Parmigianino’s painting “Galeazzo Sanvital, Prince Fontanelatto”. The size of the painting is 109 x 81 cm, wood, oil. Already in the early period, Parmigianino showed himself to be an outstanding portrait painter, who can impressively emphasize the aristocratic nobility of his models and envelop them, thanks to the emblematic details of the entourage, with an aura of meaningful secrets.
Such is the portrait of Galeazzo Sanvital, written by the artist in 1524. Despite the military attributes, the picture is permeated with subtle aristocracy and restrained dignity. The face of the young prince, filled with spirituality and nobility, deserves attention with inquisitive and attentive eyes.
The portrait occupies a special place in the work of the Italian master – this is the only genre in which the art of Mannerism retained a certain contact with reality. The portraits of Parmigianino, who, along with Bronzino, was the largest portraitist of the Mannerist direction, are marked by great inconsistency, but represent a very significant aesthetic phenomenon.

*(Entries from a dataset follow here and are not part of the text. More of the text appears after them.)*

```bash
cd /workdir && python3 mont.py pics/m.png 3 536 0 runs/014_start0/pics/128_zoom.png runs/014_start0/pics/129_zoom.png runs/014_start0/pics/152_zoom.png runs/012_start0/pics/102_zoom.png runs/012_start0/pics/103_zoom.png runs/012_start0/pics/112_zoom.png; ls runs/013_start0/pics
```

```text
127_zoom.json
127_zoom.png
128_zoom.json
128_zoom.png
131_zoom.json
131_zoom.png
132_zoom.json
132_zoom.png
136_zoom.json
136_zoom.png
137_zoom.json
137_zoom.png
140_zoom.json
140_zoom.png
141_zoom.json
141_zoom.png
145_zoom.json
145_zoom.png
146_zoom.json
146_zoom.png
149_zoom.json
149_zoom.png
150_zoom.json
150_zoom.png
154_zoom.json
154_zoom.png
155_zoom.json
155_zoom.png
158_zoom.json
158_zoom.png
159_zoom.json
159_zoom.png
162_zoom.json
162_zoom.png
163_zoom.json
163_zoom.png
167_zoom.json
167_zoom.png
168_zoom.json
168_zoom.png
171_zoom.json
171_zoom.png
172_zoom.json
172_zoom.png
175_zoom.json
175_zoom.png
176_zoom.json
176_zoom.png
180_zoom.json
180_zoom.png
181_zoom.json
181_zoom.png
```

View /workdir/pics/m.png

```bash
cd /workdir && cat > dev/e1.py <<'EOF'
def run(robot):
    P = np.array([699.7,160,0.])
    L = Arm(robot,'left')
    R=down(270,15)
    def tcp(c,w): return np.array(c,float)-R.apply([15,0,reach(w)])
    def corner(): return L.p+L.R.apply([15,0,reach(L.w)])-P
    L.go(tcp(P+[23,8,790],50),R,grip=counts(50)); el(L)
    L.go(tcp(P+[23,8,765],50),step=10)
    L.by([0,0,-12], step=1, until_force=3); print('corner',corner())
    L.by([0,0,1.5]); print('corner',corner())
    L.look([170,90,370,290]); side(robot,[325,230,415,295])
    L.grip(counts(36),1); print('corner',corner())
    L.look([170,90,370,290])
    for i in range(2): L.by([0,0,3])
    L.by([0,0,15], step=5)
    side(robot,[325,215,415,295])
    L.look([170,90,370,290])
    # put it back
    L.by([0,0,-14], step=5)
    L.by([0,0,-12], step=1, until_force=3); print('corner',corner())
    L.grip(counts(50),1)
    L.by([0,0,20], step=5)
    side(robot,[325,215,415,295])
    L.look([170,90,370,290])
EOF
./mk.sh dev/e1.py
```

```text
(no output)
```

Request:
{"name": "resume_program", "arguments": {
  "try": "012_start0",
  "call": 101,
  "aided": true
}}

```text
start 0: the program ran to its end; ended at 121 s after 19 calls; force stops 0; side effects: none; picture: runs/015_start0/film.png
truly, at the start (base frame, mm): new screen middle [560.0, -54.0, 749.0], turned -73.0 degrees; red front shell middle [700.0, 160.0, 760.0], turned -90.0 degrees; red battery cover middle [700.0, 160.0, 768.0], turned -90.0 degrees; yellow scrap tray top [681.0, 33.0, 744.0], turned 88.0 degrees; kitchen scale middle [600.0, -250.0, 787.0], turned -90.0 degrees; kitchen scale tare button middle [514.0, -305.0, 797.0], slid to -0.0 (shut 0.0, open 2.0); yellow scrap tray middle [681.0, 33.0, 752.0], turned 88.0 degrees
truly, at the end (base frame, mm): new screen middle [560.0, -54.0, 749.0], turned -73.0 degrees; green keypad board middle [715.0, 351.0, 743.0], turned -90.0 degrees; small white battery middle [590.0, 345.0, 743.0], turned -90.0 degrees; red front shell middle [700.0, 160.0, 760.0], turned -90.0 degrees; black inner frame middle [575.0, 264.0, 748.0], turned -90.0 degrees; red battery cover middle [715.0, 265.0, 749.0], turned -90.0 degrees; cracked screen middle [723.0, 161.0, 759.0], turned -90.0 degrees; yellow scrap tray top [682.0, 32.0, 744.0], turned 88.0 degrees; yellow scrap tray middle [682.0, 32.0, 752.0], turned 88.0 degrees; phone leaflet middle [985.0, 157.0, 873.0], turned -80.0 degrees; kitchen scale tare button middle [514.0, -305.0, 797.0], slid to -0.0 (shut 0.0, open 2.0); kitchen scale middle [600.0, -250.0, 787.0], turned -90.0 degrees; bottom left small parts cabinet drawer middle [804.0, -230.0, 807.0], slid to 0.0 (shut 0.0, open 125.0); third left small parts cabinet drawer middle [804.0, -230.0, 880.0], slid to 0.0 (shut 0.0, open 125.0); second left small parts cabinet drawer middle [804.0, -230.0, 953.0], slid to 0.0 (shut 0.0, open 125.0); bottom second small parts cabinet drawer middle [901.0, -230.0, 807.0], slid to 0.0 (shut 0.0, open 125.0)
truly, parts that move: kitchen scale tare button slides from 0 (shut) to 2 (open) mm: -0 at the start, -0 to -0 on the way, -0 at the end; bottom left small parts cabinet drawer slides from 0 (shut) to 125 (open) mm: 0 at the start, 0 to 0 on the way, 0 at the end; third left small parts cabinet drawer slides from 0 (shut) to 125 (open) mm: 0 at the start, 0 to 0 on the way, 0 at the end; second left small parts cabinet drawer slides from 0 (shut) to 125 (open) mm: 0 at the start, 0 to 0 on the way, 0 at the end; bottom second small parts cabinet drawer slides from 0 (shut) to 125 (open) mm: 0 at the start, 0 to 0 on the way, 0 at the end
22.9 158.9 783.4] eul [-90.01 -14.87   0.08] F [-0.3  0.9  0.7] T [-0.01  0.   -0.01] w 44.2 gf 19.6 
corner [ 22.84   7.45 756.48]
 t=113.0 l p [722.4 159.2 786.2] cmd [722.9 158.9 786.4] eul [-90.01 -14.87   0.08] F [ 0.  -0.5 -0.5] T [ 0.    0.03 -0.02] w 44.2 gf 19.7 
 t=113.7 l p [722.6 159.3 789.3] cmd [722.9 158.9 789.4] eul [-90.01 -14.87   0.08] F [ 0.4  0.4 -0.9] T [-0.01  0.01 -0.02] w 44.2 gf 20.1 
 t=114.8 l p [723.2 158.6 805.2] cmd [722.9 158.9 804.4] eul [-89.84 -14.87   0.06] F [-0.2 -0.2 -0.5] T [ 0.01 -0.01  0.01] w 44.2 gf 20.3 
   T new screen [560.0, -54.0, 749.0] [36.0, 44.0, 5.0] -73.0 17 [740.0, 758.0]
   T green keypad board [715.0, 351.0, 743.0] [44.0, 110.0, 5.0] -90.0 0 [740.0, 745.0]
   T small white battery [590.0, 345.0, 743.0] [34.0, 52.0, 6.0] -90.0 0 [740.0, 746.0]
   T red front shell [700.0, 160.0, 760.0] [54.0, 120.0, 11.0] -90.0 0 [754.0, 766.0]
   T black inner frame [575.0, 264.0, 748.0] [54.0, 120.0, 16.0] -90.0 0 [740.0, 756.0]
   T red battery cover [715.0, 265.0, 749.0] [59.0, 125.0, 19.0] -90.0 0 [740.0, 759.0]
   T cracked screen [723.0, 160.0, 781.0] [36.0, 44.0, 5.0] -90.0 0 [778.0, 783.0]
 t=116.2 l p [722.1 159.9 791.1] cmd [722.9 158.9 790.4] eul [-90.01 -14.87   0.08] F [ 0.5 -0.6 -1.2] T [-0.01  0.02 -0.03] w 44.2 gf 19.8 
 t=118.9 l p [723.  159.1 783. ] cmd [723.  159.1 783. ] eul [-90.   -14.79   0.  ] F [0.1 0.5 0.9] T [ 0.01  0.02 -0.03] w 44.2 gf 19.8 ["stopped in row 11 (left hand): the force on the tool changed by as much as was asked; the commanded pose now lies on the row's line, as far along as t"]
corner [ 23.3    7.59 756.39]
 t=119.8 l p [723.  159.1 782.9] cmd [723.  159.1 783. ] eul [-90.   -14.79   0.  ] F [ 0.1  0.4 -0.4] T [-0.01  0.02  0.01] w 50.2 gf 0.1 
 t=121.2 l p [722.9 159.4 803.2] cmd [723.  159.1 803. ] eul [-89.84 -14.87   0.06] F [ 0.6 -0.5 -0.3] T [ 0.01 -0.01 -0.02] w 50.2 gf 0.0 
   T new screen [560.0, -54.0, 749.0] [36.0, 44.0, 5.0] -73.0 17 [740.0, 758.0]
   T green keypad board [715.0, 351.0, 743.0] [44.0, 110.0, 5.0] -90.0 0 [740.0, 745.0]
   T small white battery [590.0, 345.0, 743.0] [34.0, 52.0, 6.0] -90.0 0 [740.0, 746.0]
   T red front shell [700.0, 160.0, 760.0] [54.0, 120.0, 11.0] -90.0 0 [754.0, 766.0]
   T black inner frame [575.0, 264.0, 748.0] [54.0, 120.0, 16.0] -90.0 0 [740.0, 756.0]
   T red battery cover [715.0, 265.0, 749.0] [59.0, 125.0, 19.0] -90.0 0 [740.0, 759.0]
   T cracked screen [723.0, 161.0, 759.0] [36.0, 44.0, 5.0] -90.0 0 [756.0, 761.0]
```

Some of them bear a clear imprint of the crisis of the master’s worldview: the image of a person in them is deprived of vivid specificity and fullness, representativeness is usually created not by the heroic significance of the image, but by the magnificence and pomp of accessories. But, on the other hand, the artist has managed to catch in the soul of a contemporary an internal breakdown, confusion, anxiety, which informs a number of his portraits of anxious spirituality, notes of concealed mental pain or deep melancholic reverie.